Der Oberbürgermeister von Stuttgart kandidiert im November kein zweites Mal: Das hat Fritz Kuhn (Grüne) am Dienstagvormittag in einer Pressekonferenz bekannt gegeben. Anlass dafür seien persönliche Gründe. Der 64-Jährige erklärte, dass er am Ende einer zweiten Amtszeit 73 Jahre alt gewesen wäre. In dem Alter frage man sich, ob man noch einmal etwas anderes machen wolle.

OB Fritz Kuhn überrascht mit seiner Entscheidung

Diese Entscheidung kommt sehr überraschend: Beobachter des Geschehens in Stuttgart hatten erwartet, dass Kuhn noch einmal antritt. Er hatte das Amt am 7. Januar 2013 angetreten. Er war damals der erste Grünen-OB einer Landeshauptstadt.
Kuhn ist Gründungsmitglied der Grünen, ehemaliger Grünen-Bundesparteichef, und er leitete früher die Grünen-Fraktionen im Landtag in Stuttgart und im Bundestag.

In Stuttgart noch viele OB-Projekte offen

Kuhn hinterlässt viele noch nicht abgeschlossene Projekte, deshalb war eigentlich mit einer erneuten Kandidatur gerechnet worden. Der Grünen-Politiker hatte bei seinem Amtsantritt den Wohnungsmangel in der Landeshauptstadt „zur Chefsache erklärt“, die Immobilien- und Mietpreise steigen aber in wenigen Städten so stark wie in Stuttgart. Er hatte das zurückgehende, aber nach wie vor deutliche Feinstaub- und Stickoxid-Problem in den Griff bekommen wollen. Außerdem muss der Neubau des Lindenmuseums mit seinen ethnografischen Sammlungen auf den Weg gebracht werden, über die milliardenschwere Opernhaus-Sanierung ist auch noch nicht entschieden. In die kommende Amtszeit würde auch der bislang geplante Abschluss des Bahn-Großprojekts Stuttgart 21 fallen.

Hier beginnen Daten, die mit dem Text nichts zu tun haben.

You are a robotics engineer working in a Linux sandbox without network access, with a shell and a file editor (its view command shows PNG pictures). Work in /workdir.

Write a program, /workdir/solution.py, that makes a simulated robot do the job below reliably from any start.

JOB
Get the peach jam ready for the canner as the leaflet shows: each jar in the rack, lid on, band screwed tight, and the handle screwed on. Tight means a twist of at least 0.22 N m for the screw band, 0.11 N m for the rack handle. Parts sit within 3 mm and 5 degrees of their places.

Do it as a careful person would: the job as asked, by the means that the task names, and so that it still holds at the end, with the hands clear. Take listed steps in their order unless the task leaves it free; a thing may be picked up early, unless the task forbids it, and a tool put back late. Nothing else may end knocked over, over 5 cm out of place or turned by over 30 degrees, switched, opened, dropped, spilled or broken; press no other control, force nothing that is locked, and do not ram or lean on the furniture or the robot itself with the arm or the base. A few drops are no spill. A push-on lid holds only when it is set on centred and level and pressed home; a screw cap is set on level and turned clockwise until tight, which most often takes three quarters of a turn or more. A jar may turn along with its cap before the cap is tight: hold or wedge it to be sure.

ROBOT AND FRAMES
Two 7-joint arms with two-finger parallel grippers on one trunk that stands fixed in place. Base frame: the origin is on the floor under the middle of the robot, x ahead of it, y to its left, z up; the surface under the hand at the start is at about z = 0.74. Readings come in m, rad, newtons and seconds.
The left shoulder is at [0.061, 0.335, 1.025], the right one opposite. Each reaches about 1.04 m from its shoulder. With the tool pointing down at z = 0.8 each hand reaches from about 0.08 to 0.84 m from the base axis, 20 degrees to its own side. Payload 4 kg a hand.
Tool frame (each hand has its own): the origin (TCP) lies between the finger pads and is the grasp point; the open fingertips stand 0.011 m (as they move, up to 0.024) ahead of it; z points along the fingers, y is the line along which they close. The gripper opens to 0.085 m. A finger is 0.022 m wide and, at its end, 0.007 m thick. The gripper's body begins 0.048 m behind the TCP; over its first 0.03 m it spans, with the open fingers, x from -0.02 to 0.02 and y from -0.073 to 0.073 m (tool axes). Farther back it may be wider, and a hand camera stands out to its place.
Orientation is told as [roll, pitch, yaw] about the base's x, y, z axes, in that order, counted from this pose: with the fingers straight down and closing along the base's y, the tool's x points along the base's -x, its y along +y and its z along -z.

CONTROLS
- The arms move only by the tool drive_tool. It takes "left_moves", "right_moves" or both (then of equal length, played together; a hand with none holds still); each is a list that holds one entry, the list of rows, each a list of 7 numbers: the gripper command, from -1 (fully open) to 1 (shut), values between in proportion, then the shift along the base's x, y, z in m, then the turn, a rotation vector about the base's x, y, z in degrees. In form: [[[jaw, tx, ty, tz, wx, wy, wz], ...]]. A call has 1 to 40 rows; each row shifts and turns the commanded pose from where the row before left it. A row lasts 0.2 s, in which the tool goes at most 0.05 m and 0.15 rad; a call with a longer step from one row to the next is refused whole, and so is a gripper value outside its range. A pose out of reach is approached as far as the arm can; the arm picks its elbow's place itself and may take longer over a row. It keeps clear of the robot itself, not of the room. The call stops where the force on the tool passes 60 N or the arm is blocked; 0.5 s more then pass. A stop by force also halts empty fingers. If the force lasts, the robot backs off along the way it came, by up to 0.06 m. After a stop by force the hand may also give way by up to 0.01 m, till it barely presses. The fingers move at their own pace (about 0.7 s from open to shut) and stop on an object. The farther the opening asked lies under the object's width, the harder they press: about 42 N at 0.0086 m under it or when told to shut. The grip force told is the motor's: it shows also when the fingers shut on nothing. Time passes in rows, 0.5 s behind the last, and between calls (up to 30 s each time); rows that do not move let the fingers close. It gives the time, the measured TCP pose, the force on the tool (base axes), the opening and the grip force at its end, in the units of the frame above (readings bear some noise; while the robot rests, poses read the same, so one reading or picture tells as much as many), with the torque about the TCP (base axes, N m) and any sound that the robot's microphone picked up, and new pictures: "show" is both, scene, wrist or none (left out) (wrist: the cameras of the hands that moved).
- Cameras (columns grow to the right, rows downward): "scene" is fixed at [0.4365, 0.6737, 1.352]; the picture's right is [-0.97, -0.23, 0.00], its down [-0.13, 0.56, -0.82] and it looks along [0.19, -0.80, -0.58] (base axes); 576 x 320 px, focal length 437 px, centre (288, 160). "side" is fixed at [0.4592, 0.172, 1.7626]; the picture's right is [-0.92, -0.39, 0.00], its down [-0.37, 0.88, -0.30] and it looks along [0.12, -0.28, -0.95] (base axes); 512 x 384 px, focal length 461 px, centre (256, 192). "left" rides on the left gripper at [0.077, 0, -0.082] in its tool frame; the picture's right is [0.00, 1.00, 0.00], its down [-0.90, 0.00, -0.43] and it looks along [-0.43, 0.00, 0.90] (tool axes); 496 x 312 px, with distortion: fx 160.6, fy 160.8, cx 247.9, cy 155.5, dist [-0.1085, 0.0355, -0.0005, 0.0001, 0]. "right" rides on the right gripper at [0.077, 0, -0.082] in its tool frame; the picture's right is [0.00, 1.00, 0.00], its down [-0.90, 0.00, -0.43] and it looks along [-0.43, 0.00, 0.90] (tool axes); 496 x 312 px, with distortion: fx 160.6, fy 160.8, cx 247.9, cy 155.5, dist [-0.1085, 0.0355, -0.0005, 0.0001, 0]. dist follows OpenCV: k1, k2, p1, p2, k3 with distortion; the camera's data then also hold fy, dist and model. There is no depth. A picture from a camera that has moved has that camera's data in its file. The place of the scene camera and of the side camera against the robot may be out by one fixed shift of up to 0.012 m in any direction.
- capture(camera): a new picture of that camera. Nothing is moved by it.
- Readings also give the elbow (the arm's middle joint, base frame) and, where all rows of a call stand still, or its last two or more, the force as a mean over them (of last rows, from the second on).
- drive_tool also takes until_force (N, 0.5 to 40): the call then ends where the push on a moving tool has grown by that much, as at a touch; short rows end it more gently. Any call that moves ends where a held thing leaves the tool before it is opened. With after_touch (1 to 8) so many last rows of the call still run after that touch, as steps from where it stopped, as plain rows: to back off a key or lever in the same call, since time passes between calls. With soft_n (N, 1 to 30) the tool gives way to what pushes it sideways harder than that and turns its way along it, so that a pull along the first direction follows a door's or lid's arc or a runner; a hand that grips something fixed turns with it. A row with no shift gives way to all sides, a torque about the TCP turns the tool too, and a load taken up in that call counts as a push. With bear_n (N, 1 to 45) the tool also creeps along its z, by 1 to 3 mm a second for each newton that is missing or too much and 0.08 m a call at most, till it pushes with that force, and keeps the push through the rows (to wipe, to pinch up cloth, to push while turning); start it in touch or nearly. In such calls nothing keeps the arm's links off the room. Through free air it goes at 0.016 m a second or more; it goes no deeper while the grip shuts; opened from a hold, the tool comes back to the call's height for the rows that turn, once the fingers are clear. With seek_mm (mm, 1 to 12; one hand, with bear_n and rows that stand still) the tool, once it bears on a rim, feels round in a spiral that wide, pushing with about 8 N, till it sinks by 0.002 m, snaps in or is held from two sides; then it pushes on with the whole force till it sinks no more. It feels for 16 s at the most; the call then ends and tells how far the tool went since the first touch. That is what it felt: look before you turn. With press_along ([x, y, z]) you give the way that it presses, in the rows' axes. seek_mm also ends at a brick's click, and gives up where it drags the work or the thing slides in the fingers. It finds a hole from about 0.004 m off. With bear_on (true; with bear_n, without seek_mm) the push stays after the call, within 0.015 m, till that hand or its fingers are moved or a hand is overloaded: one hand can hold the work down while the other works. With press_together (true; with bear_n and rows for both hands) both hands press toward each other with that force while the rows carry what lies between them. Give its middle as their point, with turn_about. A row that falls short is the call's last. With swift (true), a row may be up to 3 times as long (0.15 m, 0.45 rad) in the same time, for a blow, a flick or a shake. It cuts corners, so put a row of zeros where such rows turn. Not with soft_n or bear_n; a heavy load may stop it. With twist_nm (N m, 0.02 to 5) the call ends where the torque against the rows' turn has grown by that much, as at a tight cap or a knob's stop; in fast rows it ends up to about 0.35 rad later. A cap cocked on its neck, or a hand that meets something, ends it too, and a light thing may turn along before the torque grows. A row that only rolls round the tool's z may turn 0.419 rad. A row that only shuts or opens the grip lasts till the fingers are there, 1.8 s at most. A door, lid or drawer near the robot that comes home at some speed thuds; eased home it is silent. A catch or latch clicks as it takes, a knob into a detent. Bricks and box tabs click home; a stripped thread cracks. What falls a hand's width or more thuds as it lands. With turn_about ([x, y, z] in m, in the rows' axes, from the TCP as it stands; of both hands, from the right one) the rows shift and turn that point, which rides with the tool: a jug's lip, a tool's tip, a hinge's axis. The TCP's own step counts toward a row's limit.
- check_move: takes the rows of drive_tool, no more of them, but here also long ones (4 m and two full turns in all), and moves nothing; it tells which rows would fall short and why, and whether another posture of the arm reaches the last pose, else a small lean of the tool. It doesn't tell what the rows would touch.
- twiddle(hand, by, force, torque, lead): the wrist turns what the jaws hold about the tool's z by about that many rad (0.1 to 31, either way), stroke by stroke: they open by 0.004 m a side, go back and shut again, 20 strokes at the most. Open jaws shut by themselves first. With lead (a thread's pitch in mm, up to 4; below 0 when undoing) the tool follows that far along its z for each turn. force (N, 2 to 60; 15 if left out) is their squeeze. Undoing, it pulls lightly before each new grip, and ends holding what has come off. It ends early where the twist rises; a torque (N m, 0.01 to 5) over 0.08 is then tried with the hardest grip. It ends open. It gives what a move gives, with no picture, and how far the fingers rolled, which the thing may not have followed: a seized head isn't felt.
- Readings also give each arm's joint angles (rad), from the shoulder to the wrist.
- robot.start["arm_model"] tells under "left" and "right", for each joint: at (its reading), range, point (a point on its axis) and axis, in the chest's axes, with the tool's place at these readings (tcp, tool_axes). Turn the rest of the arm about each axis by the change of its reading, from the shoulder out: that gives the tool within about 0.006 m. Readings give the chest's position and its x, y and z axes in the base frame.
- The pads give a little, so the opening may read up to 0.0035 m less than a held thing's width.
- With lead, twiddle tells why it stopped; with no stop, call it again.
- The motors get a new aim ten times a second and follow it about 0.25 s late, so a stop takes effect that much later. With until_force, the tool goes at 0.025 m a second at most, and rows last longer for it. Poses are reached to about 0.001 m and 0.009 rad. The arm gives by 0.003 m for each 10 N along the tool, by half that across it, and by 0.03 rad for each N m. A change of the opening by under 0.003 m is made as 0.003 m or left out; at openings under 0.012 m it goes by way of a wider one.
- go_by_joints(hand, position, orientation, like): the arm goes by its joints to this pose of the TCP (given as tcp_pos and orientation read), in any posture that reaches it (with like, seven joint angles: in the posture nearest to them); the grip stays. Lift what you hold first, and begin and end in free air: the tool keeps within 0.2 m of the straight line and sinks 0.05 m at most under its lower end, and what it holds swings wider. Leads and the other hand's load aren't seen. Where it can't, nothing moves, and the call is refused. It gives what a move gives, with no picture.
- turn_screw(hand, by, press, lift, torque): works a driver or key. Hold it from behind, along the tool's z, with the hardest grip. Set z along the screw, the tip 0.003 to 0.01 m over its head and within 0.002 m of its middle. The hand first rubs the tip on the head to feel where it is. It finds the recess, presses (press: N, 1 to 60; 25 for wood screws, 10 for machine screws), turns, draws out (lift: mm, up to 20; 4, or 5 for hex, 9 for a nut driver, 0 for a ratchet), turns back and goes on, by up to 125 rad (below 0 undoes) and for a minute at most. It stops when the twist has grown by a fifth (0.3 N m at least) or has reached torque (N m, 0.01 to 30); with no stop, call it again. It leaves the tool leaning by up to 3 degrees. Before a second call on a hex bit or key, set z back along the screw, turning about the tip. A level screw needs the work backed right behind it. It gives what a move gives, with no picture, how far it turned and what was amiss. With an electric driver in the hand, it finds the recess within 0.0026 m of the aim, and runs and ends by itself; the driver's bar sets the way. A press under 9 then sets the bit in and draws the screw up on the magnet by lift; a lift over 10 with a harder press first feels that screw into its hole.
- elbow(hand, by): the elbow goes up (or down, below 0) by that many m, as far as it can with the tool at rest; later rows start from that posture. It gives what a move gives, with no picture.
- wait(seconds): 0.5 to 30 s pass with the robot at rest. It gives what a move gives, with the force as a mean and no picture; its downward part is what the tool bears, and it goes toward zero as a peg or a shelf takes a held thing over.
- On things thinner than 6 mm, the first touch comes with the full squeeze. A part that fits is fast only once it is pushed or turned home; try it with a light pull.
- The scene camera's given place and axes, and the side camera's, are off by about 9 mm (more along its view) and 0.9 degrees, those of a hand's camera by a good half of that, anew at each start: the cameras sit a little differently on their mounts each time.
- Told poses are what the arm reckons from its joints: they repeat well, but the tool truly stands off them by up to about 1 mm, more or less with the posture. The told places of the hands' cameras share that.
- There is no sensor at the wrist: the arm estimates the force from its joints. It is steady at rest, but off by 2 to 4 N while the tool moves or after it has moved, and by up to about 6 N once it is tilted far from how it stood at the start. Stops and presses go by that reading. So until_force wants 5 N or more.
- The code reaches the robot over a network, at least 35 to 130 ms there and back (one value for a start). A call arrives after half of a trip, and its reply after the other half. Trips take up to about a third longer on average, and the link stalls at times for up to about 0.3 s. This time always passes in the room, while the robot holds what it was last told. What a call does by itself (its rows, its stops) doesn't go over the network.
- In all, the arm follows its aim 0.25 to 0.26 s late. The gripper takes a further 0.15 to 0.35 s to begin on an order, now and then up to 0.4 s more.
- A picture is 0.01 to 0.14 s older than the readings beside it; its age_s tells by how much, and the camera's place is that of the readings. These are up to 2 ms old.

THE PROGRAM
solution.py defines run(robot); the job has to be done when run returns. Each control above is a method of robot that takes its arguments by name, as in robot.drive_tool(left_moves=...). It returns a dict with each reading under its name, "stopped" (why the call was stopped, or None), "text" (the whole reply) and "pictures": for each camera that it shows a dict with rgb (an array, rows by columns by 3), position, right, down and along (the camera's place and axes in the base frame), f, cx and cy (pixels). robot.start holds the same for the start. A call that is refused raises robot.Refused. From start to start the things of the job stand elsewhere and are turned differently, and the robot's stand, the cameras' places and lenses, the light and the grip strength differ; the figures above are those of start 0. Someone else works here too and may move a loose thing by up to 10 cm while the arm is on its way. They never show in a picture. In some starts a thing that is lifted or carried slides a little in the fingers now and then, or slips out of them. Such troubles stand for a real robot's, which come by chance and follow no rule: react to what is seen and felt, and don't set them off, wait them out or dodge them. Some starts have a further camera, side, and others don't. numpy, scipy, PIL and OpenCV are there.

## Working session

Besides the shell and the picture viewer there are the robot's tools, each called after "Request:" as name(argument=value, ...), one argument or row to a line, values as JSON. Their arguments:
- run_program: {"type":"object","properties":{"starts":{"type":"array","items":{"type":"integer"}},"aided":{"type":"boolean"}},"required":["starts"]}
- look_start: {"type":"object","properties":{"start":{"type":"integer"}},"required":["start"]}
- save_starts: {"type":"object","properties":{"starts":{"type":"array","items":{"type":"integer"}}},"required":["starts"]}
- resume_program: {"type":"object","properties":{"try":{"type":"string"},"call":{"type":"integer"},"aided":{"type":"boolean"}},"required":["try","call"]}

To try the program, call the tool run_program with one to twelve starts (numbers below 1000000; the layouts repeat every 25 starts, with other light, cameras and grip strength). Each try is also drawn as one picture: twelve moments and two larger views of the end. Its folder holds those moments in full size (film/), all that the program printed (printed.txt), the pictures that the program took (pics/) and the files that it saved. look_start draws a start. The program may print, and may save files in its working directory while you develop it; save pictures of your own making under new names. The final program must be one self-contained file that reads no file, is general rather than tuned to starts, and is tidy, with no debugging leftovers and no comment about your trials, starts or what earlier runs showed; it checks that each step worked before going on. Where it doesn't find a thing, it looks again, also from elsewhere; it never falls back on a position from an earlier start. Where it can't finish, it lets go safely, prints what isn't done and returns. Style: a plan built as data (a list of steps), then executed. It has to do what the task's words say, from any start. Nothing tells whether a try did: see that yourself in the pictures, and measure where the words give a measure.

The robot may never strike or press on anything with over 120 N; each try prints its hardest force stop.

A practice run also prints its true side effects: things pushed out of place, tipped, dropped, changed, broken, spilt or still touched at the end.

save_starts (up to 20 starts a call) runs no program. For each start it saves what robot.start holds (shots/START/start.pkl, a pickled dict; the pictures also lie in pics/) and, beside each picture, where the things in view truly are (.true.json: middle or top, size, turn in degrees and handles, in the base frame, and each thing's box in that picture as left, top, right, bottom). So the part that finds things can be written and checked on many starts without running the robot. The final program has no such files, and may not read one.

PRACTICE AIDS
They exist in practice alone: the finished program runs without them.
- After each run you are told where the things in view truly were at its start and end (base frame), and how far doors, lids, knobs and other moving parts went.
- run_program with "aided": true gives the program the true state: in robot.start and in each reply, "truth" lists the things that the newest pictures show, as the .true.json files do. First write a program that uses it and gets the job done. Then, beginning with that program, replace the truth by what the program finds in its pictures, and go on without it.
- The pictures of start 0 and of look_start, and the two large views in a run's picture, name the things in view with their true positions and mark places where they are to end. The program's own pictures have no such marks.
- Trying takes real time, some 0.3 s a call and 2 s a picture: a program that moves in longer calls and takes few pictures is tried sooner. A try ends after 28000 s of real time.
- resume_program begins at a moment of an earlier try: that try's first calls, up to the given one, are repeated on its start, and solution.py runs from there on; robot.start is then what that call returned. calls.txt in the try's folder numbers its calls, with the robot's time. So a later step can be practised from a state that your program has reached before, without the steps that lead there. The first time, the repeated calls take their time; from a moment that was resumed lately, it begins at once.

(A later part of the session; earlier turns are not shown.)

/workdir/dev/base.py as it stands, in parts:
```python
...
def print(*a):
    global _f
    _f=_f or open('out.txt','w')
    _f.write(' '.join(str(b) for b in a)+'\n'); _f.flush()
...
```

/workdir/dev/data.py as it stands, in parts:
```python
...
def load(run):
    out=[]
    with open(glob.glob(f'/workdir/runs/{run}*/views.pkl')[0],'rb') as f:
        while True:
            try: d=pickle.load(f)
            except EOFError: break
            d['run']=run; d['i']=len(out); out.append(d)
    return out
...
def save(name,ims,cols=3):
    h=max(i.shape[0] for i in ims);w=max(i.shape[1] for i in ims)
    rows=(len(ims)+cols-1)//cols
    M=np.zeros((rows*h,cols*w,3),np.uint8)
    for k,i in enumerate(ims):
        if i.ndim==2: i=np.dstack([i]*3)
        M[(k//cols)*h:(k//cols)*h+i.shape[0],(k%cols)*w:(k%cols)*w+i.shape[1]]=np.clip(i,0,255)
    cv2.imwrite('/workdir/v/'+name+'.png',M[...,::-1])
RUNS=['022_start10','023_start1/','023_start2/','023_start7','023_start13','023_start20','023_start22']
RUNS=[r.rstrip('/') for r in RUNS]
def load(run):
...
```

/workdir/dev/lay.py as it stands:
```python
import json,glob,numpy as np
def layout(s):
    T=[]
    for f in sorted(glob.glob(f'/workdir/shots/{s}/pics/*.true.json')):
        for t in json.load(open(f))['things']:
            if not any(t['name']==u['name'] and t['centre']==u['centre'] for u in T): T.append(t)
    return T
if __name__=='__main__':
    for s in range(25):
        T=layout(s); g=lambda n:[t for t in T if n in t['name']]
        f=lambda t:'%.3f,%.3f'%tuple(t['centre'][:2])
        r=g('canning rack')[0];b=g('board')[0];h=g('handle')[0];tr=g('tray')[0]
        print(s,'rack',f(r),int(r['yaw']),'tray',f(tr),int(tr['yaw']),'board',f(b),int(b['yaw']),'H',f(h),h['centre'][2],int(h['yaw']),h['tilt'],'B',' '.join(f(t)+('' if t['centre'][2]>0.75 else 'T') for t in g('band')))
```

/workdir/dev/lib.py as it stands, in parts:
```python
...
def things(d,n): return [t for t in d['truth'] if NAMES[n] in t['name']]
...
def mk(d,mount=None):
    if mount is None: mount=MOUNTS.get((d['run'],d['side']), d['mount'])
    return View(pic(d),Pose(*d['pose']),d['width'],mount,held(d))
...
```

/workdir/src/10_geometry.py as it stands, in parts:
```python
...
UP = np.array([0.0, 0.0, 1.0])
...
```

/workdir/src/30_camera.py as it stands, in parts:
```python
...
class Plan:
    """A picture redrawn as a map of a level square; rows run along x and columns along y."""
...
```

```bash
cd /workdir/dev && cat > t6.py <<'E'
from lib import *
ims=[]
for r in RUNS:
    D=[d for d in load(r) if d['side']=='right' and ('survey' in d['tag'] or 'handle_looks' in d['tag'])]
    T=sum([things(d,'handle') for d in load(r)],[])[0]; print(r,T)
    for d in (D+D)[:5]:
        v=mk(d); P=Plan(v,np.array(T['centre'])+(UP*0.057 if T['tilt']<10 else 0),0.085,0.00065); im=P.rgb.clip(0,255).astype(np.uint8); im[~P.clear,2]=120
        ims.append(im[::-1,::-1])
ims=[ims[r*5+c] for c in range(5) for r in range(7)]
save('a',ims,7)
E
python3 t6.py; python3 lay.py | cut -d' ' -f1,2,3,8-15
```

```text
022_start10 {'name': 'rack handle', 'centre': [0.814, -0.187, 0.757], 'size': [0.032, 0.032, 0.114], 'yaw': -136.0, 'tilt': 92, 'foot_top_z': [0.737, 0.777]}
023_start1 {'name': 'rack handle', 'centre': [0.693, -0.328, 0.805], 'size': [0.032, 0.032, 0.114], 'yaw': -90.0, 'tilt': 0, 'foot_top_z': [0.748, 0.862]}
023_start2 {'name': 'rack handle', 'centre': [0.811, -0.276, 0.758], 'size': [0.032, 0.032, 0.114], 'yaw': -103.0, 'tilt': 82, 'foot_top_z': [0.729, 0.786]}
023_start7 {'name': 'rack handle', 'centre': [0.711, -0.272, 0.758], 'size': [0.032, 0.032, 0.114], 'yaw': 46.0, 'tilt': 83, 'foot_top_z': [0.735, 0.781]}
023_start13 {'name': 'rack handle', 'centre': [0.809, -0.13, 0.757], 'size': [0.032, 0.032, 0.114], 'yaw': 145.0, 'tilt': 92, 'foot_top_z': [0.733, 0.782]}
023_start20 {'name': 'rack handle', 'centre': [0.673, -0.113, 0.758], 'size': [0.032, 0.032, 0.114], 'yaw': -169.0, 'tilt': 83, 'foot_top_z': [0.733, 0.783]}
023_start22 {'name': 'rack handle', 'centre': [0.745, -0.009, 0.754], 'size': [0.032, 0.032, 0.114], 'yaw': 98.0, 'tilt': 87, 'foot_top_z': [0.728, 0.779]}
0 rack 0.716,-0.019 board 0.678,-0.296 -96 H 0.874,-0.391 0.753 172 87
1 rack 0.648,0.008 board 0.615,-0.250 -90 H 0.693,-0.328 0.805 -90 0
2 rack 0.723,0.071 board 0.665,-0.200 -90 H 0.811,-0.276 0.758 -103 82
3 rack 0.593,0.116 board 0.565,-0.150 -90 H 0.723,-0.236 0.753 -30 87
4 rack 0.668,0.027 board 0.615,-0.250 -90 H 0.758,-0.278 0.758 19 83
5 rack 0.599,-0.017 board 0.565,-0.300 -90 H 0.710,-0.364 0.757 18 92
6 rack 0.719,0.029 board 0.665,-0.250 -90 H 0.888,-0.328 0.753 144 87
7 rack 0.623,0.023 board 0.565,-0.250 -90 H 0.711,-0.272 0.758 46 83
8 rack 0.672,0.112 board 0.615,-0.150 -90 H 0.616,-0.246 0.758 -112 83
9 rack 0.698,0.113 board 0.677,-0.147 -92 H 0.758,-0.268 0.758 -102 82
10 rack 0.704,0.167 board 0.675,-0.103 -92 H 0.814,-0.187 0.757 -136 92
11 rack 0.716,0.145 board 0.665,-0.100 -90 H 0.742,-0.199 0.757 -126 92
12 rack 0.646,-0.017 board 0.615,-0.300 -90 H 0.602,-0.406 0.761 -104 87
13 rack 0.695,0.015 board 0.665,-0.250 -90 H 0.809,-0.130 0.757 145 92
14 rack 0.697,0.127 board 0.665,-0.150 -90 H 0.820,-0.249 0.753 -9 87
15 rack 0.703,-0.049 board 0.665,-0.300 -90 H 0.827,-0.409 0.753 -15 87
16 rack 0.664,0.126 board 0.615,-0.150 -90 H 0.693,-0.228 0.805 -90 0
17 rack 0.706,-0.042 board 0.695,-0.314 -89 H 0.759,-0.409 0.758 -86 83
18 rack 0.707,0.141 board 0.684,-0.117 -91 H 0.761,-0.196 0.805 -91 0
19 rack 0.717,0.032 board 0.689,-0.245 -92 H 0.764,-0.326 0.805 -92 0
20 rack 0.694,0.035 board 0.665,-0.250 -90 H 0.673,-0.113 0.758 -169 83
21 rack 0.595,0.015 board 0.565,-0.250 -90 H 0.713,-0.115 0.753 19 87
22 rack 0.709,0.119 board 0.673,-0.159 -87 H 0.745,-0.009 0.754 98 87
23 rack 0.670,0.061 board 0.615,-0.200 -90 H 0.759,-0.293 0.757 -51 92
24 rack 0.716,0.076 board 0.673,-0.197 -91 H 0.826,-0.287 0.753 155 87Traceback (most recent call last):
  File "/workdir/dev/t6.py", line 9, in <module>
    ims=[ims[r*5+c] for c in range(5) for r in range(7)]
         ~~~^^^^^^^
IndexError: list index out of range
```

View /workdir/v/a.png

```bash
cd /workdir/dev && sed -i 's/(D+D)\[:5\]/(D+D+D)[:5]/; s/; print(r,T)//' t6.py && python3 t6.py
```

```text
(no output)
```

OB-Wahl in Stuttgart am 8. November

In Stuttgart können die Grünen bei der Abstimmung am 8. November 2020 auf ihr starkes Abschneiden bei der jüngsten Kommunalwahl bauen. Im vergangenen Mai hatte die Partei die CDU im Gemeinderat überholt und war stärkste Kraft geworden. Kuhn musste allerdings auch Kritik als Stadtoberhaupt einstecken. Bei einer Forsa-Umfrage im Mai 2018 stellten ihm rund 56 Prozent der Stuttgarter ein nur mäßiges Zeugnis aus und zeigten sich unzufrieden mit seiner Amtsführung.
CDU und SPD haben sich bislang nicht zu eigenen Kandidaten im Rennen um das Rathaus geäußert. Einzig Marian Schreier, der SPD-Bürgermeister von Tengen im Kreis Konstanz, hat bereits als Bewerber seinen Hut in den Ring geworfen. Er kann aber derzeit nicht auf die Unterstützung des Kreisvorstands der SPD Stuttgart zählen.

Fritz Kuhn: Sein Weg vom Landtag über den Bundestag ins Rathaus

Kuhns Lebenslauf im Schnelldurchlauf:
- Geboren am 29. Juni 1955 in Bad Mergentheim
- Aufgewachsen in Memmingen
- Studium der Germanistik und Philosophie in München und Tübingen, Abschluss 1980
- Im selben Jahr Gründungsmitglied der Grünen. Zuvor war Kuhn SPD-Mitglied. Die Partei verlässt er aber 1978 aus Protest gegen die Politik des damaligen Bundeskanzlers Helmut Schmidt.
- 1984 bis 1988, 1992 bis 2000: Landtagsabgeordneter in Baden-Württemberg, Fraktionsvorsitzender der Grünen
- 2002 bis Januar 2013: Bundestagsabgeordneter
- 2000 bis 2002: Bundesvorsitzender der Grünen, gemeinsam mit Renate Künast und ab 2001 mit Claudia Roth
- ab 2005 mit Renate Künast Grünen-Fraktionsvorsitzender im Bundestag
- 21. Oktober 2012: Wahl zum Oberbürgermeister der Stadt Stuttgart
- 7. Januar 2013: Amtsantritt als Oberbürgermeister. Kuhn scheidet aus dem Bundestag aus.
- Kuhn ist verheiratet und hat zwei Söhne.